Sunday, March 27, 2016

Shrine on a String

  We put Corina on a plane this morning to fly out as support for her sister as we wait for little girl #2. She was supposed to fly last week, but a flu and 102 degree temperature caused a delay.  We thank Southwest airlines for understanding.  Mike and I feel related to Southwest as both the airline and our marriage occurred in 1971.  We are both celebrating our 45th.

  I don't know why I am not in Pittsburgh now, I really don't.  I think to keep my worry energy contained and 2,000 miles away. Hope has always read me and I'm contagious.  Last week Hope and Leland had a baby blessing, inviting their Pittsburgh friends to their Pittsburgh house to each bring a bead. My niece, Lisa Slesinger, and my childhood friend, Nancy Tapper Smith, were there.They read some of my poems, and I sent eight pink rose quartz beads from my mother's necklace.  Rose quartz carries love and heart.

   Here is the necklace, so beautiful and carrying meaning, prayer, and our New Mexico ways into this new place, my old love and home.  There was the woman, Eileen, we met at Squirrel Hill farmer's Market with its two strong quartets and juice bar.  There were friends from La Leche League and Hope's Crunchy Moms group. One woman said it was one of the top ten hippiest things she had done in her life. My dear ones called with a good report. Hope and Leland are magnets for gathering interesting folks.

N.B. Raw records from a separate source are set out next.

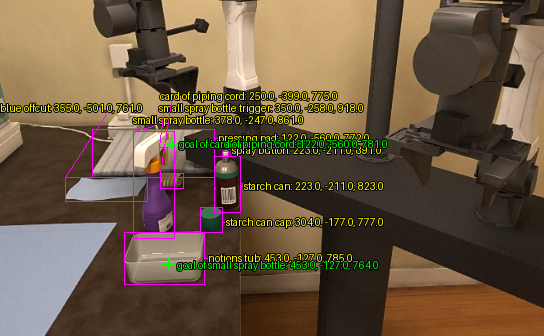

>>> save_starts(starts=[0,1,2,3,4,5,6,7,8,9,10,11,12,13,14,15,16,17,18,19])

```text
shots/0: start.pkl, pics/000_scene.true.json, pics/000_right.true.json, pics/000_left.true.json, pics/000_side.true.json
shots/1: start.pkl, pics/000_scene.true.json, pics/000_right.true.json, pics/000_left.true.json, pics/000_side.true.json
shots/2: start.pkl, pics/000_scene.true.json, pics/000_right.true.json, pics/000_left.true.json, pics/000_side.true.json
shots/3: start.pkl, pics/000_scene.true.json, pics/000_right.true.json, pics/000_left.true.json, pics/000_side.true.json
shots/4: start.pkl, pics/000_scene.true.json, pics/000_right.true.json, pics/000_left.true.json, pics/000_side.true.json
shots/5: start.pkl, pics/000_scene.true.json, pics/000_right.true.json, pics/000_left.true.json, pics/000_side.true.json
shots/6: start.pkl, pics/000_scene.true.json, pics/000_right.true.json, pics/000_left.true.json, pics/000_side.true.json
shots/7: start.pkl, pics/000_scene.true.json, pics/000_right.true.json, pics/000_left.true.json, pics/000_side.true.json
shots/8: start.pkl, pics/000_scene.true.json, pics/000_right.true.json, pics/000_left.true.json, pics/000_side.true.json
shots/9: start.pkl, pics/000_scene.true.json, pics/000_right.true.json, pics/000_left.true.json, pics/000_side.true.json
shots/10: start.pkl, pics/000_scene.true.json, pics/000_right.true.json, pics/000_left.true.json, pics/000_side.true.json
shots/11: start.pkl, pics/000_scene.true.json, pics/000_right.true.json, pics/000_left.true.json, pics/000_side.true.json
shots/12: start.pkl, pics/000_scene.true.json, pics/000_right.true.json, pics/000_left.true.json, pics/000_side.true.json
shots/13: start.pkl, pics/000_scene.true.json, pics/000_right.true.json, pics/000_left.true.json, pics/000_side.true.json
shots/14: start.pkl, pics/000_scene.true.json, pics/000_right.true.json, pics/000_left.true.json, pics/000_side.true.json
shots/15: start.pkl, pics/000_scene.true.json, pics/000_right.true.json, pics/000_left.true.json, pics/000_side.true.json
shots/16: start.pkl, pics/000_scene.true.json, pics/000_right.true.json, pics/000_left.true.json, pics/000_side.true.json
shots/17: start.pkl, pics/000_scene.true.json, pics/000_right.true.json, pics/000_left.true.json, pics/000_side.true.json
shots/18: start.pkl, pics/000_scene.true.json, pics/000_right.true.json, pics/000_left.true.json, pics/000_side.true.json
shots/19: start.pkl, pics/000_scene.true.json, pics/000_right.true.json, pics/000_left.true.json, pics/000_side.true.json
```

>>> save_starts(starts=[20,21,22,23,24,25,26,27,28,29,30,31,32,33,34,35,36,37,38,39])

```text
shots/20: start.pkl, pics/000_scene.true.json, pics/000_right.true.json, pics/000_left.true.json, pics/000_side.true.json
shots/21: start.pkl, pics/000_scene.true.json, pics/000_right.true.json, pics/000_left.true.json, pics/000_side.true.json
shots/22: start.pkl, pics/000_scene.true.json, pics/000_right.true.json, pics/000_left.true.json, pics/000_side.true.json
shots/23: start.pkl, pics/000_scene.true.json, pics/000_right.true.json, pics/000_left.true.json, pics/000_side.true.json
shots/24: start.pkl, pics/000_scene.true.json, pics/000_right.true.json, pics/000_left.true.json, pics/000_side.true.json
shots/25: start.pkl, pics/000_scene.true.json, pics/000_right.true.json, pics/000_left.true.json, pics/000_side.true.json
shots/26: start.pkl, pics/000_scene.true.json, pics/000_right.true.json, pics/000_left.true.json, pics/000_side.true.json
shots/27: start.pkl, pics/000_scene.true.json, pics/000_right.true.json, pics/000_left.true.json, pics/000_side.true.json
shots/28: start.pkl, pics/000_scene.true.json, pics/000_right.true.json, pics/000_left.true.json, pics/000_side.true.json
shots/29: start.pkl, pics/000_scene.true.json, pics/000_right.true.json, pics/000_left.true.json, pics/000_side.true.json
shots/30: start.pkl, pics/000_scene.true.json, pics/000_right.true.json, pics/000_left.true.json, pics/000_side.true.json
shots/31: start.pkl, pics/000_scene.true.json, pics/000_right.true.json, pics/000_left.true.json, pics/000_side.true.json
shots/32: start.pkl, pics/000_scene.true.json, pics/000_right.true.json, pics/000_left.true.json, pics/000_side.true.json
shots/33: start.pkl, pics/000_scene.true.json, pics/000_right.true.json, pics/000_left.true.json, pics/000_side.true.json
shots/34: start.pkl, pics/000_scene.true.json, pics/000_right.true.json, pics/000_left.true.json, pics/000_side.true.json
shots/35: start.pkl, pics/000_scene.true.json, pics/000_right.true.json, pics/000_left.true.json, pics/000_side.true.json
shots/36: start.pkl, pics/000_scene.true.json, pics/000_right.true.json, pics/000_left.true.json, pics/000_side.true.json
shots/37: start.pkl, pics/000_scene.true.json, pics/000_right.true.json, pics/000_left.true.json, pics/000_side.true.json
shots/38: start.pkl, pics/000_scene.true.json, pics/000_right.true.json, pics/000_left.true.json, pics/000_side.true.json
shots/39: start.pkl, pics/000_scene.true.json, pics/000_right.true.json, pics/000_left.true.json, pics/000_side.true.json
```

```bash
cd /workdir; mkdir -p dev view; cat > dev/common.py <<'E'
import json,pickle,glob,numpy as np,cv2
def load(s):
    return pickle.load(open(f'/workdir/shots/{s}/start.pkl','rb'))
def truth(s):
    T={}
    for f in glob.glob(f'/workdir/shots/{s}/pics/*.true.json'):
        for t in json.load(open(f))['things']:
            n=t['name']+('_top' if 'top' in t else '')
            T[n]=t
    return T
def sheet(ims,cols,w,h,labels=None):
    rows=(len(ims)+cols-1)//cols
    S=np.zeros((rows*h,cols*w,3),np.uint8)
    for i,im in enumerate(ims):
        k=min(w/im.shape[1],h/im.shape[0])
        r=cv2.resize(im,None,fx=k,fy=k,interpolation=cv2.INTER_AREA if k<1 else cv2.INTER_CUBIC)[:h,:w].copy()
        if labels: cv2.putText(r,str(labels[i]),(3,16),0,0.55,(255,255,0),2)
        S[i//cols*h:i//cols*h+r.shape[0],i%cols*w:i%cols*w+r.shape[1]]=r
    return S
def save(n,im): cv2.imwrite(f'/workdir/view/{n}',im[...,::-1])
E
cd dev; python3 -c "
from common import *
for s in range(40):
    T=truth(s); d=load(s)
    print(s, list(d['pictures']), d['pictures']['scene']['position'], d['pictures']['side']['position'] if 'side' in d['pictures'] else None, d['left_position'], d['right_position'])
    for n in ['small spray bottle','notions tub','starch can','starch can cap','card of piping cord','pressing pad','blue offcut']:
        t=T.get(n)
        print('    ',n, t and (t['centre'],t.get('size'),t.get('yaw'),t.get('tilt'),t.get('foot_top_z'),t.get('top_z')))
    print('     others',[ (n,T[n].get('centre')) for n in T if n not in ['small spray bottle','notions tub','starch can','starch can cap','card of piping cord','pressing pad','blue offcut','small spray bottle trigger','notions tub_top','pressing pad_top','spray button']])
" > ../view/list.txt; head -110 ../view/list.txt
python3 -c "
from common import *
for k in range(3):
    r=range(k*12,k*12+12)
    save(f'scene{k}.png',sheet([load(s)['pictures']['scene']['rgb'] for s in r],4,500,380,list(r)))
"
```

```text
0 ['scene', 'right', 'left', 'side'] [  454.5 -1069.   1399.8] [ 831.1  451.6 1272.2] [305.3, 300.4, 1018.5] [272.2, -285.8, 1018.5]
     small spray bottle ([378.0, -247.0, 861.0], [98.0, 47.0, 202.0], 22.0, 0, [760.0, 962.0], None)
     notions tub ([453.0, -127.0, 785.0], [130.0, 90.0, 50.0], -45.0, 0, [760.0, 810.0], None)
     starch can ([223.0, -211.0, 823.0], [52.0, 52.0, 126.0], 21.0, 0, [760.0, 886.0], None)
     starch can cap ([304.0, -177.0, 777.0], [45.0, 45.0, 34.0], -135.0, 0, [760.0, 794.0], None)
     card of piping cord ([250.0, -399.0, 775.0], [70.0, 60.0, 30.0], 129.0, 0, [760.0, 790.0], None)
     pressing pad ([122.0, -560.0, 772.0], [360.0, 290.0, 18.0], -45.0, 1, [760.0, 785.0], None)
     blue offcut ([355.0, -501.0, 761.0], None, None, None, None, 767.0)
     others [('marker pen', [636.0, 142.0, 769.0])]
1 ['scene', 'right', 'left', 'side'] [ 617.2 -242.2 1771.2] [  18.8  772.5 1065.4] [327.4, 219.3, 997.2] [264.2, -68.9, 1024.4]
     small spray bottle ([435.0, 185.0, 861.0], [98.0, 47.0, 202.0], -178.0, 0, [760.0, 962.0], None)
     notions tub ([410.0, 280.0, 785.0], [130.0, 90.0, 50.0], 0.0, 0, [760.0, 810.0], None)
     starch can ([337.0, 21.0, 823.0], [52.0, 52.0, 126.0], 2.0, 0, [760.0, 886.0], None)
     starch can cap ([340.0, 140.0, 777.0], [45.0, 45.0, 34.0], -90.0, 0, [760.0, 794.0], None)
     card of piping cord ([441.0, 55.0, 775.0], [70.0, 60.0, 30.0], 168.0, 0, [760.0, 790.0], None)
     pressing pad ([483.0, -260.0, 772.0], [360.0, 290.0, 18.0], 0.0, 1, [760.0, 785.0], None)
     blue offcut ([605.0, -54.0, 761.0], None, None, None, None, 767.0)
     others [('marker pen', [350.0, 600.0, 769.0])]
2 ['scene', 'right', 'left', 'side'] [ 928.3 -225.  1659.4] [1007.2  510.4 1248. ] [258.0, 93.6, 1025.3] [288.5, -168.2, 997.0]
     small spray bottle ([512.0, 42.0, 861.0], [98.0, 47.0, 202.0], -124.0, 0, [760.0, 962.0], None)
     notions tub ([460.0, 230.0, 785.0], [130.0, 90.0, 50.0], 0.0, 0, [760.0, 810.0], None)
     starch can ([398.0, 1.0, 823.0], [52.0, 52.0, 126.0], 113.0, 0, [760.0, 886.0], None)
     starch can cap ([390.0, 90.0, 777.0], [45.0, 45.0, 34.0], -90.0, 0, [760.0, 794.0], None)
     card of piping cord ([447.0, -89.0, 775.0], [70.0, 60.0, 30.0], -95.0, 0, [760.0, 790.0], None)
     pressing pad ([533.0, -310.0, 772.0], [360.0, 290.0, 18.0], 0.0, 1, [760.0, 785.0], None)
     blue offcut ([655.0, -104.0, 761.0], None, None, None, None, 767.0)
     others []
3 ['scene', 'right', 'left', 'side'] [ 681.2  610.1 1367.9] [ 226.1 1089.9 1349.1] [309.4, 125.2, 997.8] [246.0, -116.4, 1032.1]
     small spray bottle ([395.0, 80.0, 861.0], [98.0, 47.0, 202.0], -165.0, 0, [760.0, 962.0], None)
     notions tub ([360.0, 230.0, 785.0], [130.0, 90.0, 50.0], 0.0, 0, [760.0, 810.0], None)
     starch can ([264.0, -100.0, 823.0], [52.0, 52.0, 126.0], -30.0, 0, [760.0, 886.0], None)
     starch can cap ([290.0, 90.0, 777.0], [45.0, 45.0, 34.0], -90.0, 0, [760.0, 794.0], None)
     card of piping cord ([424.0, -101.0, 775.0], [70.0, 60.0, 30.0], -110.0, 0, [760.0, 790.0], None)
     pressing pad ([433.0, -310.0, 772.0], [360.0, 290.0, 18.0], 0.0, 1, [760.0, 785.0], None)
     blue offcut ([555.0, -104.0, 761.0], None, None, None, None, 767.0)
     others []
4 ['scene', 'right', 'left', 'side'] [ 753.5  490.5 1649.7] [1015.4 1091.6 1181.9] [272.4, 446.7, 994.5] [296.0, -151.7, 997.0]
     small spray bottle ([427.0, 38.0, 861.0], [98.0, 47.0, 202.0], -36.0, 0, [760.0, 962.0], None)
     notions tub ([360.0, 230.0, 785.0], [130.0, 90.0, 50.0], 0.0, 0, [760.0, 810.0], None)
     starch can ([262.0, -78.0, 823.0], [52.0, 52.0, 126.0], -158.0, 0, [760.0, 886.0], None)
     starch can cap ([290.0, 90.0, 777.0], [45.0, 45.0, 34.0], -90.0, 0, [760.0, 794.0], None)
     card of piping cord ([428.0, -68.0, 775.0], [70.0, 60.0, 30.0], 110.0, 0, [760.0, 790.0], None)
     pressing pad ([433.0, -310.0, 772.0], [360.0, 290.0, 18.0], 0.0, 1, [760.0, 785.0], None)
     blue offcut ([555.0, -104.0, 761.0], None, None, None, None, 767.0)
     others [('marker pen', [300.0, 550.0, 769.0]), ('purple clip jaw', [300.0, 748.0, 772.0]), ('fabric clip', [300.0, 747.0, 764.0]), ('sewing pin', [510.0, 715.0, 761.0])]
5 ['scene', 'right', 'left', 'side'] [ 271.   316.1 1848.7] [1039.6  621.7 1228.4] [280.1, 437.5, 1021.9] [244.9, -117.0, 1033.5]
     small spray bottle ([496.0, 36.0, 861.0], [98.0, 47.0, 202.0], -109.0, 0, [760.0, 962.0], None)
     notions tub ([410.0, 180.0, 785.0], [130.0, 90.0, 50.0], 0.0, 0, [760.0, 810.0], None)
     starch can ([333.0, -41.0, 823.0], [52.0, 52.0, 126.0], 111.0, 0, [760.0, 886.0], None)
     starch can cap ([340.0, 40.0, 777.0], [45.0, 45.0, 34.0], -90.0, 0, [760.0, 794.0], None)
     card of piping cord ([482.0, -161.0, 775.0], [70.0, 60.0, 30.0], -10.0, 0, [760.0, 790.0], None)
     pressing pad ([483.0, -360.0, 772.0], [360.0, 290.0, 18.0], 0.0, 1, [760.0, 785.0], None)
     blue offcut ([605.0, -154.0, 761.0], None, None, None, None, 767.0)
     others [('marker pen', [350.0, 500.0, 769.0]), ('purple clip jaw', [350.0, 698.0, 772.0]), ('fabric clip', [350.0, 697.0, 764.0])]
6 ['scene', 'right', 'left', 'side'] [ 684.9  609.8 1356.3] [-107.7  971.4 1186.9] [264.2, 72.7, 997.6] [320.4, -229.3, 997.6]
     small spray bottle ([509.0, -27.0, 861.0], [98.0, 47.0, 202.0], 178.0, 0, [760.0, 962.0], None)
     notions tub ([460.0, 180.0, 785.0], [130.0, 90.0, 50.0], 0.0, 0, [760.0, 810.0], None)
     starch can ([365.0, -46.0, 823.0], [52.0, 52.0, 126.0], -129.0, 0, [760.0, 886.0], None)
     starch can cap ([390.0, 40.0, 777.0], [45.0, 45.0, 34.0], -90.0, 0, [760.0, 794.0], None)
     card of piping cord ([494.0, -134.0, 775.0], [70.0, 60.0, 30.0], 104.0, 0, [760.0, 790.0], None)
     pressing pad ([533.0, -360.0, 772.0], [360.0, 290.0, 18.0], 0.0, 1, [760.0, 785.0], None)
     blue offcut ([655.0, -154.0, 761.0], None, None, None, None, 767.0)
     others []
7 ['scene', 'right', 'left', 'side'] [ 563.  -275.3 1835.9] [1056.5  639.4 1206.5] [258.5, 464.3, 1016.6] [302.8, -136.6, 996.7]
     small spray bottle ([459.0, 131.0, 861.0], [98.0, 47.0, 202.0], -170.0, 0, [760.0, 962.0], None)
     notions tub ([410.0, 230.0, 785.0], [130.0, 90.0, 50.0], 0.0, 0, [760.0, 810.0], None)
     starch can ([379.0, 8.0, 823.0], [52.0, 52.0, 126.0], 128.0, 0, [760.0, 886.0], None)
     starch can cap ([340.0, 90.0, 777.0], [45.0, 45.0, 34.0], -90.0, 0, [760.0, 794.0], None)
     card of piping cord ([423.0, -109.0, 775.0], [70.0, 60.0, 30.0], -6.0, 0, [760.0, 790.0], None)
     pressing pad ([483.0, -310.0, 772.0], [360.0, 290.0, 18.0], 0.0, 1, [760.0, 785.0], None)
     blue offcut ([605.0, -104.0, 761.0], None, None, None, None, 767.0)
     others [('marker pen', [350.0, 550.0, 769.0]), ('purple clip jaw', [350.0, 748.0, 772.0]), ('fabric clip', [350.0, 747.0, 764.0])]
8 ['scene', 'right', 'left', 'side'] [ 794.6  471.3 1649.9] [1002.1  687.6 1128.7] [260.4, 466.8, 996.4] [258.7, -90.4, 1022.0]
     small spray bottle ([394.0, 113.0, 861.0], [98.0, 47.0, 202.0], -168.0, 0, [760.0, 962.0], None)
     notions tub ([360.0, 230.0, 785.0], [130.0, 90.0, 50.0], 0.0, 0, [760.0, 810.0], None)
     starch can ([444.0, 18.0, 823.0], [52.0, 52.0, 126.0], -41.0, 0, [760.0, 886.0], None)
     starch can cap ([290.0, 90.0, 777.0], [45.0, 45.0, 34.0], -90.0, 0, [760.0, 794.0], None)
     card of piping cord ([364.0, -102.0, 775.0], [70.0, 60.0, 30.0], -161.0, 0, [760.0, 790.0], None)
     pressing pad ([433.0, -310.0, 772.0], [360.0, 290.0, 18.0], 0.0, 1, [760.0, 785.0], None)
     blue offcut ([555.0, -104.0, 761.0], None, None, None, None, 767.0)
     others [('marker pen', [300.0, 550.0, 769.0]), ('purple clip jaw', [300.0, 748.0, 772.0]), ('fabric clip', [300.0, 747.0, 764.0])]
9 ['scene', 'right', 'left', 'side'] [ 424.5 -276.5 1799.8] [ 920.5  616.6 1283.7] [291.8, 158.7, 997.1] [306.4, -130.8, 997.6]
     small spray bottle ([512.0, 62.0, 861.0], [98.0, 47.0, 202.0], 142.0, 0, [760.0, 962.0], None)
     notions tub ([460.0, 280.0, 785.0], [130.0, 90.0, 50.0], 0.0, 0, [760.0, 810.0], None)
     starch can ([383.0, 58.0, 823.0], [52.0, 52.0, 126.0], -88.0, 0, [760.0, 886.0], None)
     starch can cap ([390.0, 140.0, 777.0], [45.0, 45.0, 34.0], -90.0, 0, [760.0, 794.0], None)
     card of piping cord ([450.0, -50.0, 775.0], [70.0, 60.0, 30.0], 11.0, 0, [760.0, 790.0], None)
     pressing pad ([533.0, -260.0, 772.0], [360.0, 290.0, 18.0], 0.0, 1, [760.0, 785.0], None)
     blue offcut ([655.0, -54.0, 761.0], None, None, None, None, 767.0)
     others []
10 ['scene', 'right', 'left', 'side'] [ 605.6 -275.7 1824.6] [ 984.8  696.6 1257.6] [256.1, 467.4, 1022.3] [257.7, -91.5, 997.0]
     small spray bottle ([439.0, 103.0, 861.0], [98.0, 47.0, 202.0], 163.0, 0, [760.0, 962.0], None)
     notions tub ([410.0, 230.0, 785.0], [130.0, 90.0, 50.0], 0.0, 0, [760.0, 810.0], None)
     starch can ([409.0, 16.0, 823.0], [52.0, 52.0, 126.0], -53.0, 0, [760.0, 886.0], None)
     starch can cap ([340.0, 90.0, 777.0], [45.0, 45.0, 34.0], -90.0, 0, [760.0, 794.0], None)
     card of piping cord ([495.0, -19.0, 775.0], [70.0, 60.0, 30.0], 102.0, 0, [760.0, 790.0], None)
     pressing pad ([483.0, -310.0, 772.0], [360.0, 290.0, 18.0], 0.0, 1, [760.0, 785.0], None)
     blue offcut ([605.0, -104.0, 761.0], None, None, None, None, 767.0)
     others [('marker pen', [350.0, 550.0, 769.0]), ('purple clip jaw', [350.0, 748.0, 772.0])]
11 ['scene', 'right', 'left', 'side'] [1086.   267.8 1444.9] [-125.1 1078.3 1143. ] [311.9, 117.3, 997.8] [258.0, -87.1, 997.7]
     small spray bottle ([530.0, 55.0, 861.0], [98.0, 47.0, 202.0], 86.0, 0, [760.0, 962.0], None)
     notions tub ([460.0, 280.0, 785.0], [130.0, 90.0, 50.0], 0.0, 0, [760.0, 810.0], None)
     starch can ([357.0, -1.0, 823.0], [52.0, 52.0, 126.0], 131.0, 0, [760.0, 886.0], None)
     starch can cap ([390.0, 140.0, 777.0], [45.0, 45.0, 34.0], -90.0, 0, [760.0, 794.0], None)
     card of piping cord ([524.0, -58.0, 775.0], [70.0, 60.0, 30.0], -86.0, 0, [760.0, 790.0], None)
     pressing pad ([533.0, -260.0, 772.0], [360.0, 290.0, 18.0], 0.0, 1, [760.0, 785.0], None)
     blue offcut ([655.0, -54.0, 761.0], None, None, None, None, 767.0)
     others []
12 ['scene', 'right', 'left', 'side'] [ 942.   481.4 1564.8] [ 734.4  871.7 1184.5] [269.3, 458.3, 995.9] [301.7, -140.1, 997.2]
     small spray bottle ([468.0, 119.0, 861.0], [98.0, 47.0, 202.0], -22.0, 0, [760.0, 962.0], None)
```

  I am in prayerful times, pilgrims Friday and Easter morning today. Hope herself was born in this house on a spring morning, Mother's Day in 1985.  I sit and stare at this one photo of a wedding my cousin Amy Friendman Doran sent me.  Beti is the glam blonde and Harry the tallest.  These are my peeps, not so crunchy but definitely glittering and glad to be alive.  I am living every day as my first/last.   The necklace is a shrine, each bead has a wish and an intention. 
Time to make my house shrine to welcome the baby,  New Mexico style.

  My Father's side, I recognize nine.  Beti and Aunt Clara, the last two of the trio above.




Sunday, March 20, 2016

Hi Ho Silver Ghazal

Hi Ho Silver Ghazal with photos

What I keep forgetting is I  keep forgetting
Every time I stand up, it takes a day to sit down

The first blue bird is bathing in between robins
We're waiting for the tanagers to flit down

All year the word cancer keeps whispering
to some it is shouting, screams till she bit down

The old poets I love don't live in China, they long
ago left Japan, to visit me, stroll Forward Ave. a bit down


He said "I never heard of Nepal
now people go there like downtown" 

My mother is persistent from beyond this life.
Just now I order a matchbook with her name written down.


"Can you imagine silver in her house?" my bro asked, meaning my abode.
"Yes," my stepdad said. "Hi Ho Silver." That old clown.

We are awaiting the next baby. It is a long road
all have taken, between the heart and the crown.

Today we will visit a farm, a library, some new
folks who braved the elements to land in this town.

Last week we helped clean road for the pilgrims to walk down.
Easter Sunday, plum blossoms, the water in the ditch pours down

Life is indeed full, you old fool Joan Logghe.
There are three of us, just Google us, now sit town.